This is the first page that is shown once the graphical user
interface has been started using sdcApp()
after loading
package sdcMicro
. On this page, the user is presented the
information on how to open this package vignette which contains
extensive information on how to use the GUI. Furthermore, in section
Getting started
, users are advised to either upload microdata or to upload a
previously saved problem instance. Clicking on the relevant buttons
brings the user automatically to the page from which the desired
functionality is available.
In section Settings
, it is possible to change the
default output path. This path is used whenever the user decides to
export data from the GUI to the hard disk. The default value is the
directory from which the GUI was started (e.g the current working
directory). Once a valid path is entered in the text input field, a
button labelled Update the current output path
appears
below the input. Pressing this input updates the path. If successful,
the current path is shown both as placeholder in the text input as well
as in the text above the input field. We note that you can change the
path at any time during the anonymization process. Writing files to disk
will always use the current path.
From this page, the user can also stop the interface by clicking on a
button labelled Stop the GUI
. If this feature is used, the
current [uploaded microdata] after modifications as well as the current problem instance (if it has already
been specified) are (invisibly) returned to R
. So in case
the interface was started with x <- sdcApp()
,
x
then contains a list with two elements named
inputdata
and sdcObj
. This allows one to
continue working in R
. Finally, users are shown ways on how
to contact us for bug reports or any other issues.

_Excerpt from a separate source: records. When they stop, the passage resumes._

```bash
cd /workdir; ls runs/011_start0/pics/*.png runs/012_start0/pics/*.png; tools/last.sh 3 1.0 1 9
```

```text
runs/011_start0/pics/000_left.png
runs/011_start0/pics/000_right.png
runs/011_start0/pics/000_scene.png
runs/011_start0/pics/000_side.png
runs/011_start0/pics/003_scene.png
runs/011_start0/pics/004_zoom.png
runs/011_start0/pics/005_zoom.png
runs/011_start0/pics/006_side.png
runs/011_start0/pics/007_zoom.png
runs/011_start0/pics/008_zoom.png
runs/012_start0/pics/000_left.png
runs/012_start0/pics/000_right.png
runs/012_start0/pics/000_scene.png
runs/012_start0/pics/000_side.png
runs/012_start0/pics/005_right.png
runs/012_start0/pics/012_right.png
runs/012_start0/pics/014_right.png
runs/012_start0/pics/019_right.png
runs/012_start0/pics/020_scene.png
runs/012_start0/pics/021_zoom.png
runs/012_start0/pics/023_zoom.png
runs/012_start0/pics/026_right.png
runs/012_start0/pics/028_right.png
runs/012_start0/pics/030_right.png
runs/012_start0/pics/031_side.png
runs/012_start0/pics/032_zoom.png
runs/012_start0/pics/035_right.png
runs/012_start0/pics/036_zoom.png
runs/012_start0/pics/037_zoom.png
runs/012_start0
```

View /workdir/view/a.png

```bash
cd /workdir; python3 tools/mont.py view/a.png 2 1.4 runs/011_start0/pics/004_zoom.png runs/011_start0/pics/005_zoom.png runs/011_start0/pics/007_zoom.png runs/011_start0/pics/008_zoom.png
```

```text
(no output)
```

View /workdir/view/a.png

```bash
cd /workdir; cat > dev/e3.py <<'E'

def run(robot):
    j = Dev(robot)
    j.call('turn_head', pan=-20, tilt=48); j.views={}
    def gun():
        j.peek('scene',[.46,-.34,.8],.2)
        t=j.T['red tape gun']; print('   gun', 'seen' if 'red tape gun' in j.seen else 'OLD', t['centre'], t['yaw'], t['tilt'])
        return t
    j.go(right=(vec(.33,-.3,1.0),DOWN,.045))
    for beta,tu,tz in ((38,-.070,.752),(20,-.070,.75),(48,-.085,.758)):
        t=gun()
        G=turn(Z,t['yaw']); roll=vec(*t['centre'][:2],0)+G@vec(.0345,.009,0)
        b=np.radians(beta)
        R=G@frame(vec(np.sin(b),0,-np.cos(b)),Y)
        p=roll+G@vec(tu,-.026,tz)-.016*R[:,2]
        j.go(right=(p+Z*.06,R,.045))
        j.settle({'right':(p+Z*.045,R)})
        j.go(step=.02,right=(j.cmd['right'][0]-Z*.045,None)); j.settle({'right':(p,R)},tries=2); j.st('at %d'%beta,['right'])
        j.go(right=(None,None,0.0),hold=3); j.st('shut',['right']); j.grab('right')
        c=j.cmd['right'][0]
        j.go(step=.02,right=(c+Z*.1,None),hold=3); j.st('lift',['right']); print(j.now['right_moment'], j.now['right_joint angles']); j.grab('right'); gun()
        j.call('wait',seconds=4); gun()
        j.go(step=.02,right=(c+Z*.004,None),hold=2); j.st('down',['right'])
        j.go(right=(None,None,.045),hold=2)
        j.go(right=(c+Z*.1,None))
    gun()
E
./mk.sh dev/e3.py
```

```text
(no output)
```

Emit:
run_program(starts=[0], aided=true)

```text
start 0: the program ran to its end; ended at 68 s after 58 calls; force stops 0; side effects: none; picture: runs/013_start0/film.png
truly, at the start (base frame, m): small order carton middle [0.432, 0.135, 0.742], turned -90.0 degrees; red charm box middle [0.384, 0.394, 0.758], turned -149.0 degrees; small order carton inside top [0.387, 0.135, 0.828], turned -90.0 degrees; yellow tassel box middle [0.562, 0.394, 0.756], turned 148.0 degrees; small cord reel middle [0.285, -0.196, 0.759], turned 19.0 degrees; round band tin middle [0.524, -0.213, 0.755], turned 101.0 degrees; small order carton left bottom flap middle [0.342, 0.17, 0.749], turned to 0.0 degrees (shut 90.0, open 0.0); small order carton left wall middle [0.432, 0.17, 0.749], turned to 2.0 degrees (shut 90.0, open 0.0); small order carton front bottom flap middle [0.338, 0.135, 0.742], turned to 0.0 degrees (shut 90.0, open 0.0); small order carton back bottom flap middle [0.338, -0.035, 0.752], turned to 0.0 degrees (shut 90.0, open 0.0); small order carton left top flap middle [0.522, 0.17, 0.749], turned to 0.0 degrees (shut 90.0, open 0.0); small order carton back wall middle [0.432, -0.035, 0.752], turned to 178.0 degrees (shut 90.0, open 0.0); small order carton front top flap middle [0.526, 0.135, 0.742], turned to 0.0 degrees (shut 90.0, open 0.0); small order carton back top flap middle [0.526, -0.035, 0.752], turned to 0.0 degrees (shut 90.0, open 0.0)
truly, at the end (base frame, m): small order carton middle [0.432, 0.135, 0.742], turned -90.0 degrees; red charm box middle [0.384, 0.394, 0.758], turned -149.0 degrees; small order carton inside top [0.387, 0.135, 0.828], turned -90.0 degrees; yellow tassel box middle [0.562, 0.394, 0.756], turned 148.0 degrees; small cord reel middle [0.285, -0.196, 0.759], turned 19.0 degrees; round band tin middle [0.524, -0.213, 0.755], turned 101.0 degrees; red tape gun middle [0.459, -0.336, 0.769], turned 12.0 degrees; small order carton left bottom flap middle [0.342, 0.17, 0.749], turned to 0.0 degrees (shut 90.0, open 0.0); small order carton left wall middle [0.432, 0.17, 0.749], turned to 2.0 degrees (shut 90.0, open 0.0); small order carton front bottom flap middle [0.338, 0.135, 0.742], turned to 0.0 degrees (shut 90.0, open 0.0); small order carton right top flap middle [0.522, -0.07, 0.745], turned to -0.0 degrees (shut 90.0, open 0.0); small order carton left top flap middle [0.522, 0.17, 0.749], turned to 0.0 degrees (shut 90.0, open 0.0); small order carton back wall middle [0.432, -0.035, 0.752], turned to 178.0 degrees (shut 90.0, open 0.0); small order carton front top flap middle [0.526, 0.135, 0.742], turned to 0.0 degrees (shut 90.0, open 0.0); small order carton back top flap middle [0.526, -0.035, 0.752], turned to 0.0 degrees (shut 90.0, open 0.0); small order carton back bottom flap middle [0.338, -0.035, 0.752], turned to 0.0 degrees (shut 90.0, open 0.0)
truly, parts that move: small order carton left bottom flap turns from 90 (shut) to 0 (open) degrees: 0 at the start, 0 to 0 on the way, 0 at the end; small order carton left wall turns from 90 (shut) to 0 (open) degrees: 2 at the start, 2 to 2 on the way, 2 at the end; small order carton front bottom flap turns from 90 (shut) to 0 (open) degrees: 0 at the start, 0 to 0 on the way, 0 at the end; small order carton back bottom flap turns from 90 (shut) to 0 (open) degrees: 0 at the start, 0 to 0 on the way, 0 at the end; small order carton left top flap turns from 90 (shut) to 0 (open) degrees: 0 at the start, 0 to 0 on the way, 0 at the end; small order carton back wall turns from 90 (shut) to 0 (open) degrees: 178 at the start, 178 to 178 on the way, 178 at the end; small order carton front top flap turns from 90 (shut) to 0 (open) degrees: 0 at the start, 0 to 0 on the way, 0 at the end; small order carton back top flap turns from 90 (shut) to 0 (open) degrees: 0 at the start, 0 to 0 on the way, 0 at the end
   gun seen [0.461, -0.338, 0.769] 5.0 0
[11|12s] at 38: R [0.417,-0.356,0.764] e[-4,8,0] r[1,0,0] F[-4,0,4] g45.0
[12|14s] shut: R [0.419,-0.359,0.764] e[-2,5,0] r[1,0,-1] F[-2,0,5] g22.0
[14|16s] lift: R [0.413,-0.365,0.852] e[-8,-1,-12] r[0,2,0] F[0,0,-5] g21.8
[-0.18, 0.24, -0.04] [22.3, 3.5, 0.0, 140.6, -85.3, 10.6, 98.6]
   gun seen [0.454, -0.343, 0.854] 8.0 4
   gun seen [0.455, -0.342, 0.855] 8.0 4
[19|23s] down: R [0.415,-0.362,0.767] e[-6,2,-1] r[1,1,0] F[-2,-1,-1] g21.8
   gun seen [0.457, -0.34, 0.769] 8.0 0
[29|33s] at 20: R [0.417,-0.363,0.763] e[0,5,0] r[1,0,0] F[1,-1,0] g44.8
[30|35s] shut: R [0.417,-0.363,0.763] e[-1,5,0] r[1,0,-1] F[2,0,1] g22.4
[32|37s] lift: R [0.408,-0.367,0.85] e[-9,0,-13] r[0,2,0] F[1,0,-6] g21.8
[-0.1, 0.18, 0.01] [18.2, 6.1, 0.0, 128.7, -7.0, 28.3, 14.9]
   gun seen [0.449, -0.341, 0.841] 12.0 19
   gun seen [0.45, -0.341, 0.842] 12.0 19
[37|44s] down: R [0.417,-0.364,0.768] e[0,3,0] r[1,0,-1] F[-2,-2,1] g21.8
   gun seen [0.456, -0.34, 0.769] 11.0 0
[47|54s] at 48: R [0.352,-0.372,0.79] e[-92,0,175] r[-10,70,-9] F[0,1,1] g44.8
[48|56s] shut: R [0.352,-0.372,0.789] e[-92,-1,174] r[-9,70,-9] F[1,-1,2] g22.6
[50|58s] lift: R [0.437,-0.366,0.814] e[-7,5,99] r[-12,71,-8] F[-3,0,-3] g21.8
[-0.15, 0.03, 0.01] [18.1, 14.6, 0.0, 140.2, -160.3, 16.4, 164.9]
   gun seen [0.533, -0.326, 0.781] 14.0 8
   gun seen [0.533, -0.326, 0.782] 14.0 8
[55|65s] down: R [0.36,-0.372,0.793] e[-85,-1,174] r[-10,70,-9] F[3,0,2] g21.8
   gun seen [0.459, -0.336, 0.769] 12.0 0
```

We now continue to describe the functionality of the user interface in detail.
On this page, the user can either upload data sets stored as files on
the hard drive into the GUI or to select data frames that exist in the
users’ workspace before working the graphical user interface was
started. This allows to perform common data manipulation steps directly
in R
before continuing to anonymize the dataset using the
GUI.
We note that the content of this page changes depending on whether microdata have already been uploaded or not. In the former case, the user can view, modify or reset variables from the uploaded dataset as described in chapter Modify microdata. In the latter case, the user is asked to upload data in the GUI. This is described in chapter Upload microdata below.
By default, no microdata are loaded into the GUI. Therefore the user
has to upload some data in the GUI that can later be anonymized. If no
microdata are available, the left-sidebar shows the following options
that can be selected by clicking on the appropriate action button. In
case the selected data could not be used (eg. the data could not be
converted to a data.frame
), the user is presented with the
resulting error message and a button Try-again
. After
clicking this button, another microdata file can be imported.
This screen allows the user to select data.frames that are available
in the users-workspace when starting the user interface. Two test-data
sets (testdata
and testdata2
, information on
which is available from ?testdata
) that are included in
sdcMicro
are always available. Pressing the action button
below the drop-down selection input will make the GUI use the selected
data frame.
Here users can opt to upload a file saved in R
binary
format. Users can change the options if character vectors should be
automatically converted to factors and if variables that only contain
missing-values only should be dropped. By clicking on the
Browse
button the user needs to select a
rdata
-file on disk which he wants to upload. For detailed
explanation on the options, please see the chapter on additional options.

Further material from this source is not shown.